Folk etymology (народна етимологія; narodna etymolohiia). A treatment of words (mostly foreign) whose morphological structure does not fit into the existing pattern of a given language. In folk etymology a part or several parts of an ‘abnormal’ word undergo a modification, being replaced by similar-sounding morphemes of that language. By the same token the rest of the word, even if it remains semantically obscure, acquires the function of a ‘normal’ morpheme. For example, as represented by Chuvash, a Turkic word, vismen (measure), was modified in Ukrainian into bezmin ([a kind of] steelyard), with the ‘prefix’ bez- (without) and the ‘root’ -min- (change) compatible with Ukrainian prefixes and roots both structurally (consonant + vowel + consonant) and semantically (correct scale, scale without cheat). In čavun (cast iron), also based on a Turkic word (cf Chuvash tšugun), a ‘root,’ čav- as in čavyty (crush), was introduced, thus isolating a ‘suffix’ -un, devoid in this word of any semantic function, but fitting into a typical structure of Ukrainian suffixes (vowel + consonant).

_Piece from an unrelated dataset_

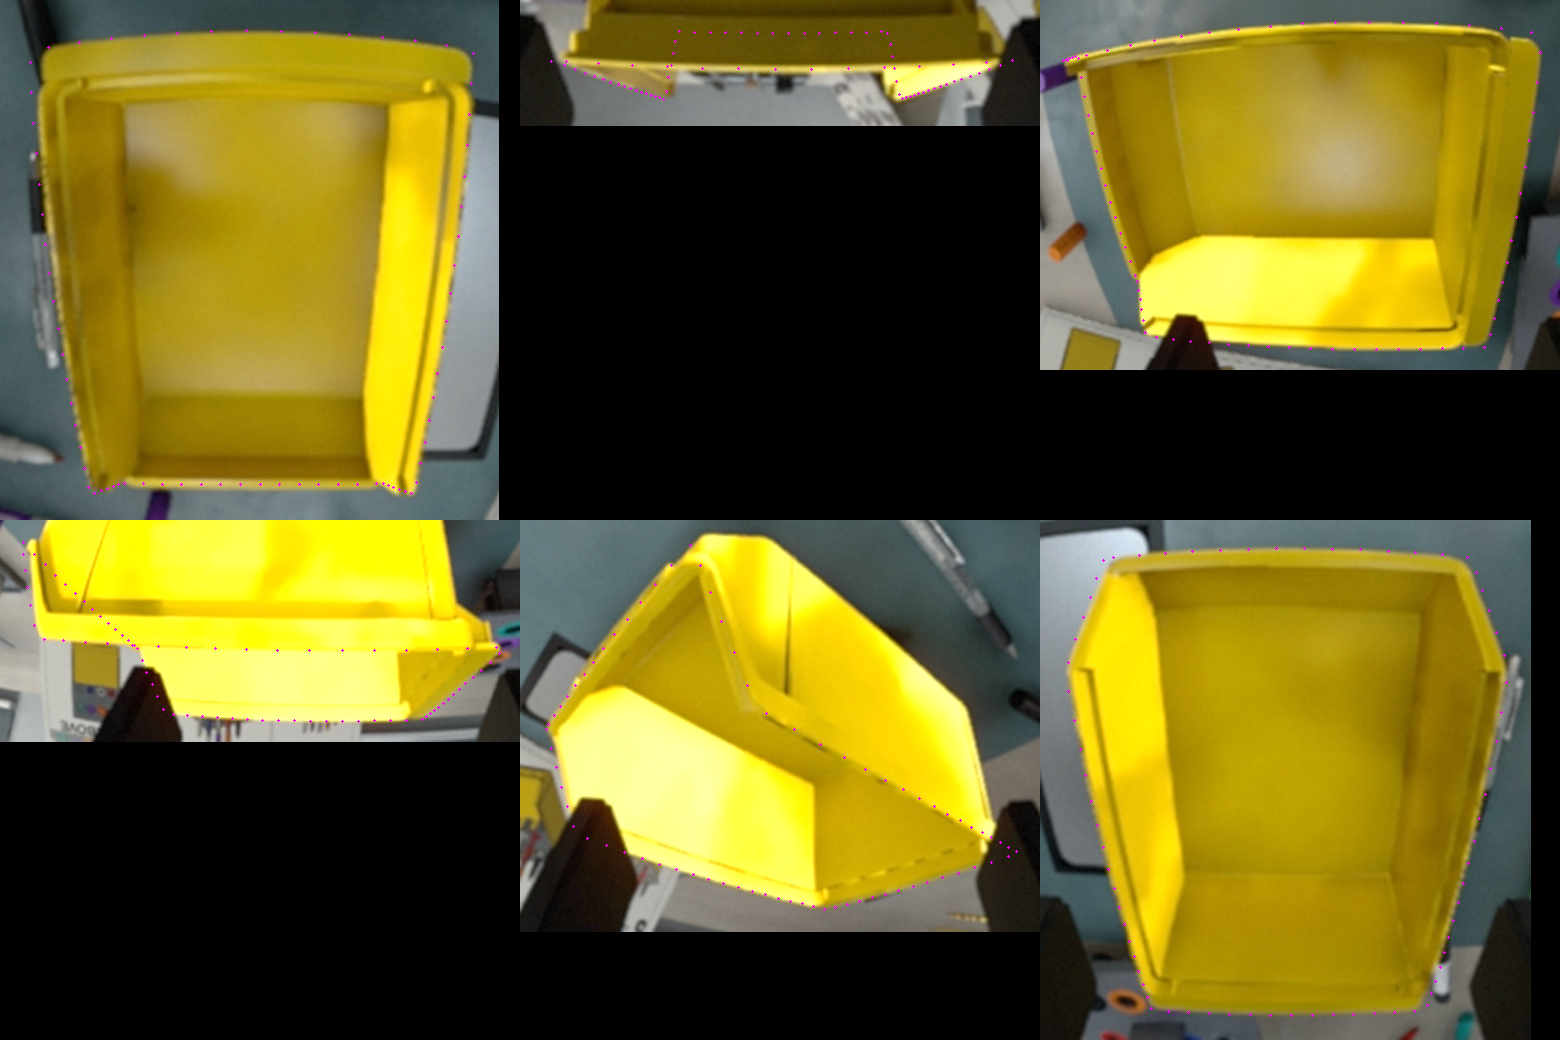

Being an important device in the naturalization of loanwords, folk etymology was, in Old and Middle Ukrainian language, broadly applied to words and names of Germanic and Turkic origin. An example of the former is barvinok (periwinkle), with a historically ‘false’ root, barv(a) (color). It came originally from the Latin word, pervinca, through the German Bärwinkel (where it was folk-etymologized into a ‘compound’ word—Bär [bear] and Winkel [corner]) and the Polish barwinek. In the case of words borrowed through written channels and used primarily by intellectuals, folk etymology is mostly resisted. In Old and Middle Ukrainian this applies to most words of Greek (see Hellenisms) and Church Slavonic origin. Folk etymology in such words is more often than not limited to the speech of the uneducated and, if used in literary work, serves as a comic device to ridicule the ‘low’ language of the common people (hence the very name folk etymology). Such usage may be found in satiric and humoristic genres and is especially typical of the ‘low genres’ of the classical school; an example is krutopopy (literally, stern priest), from the Greek protopapas (archpriest) in Ivan Kotliarevsky's travesty of the Aeneid (Eneïda, 1798).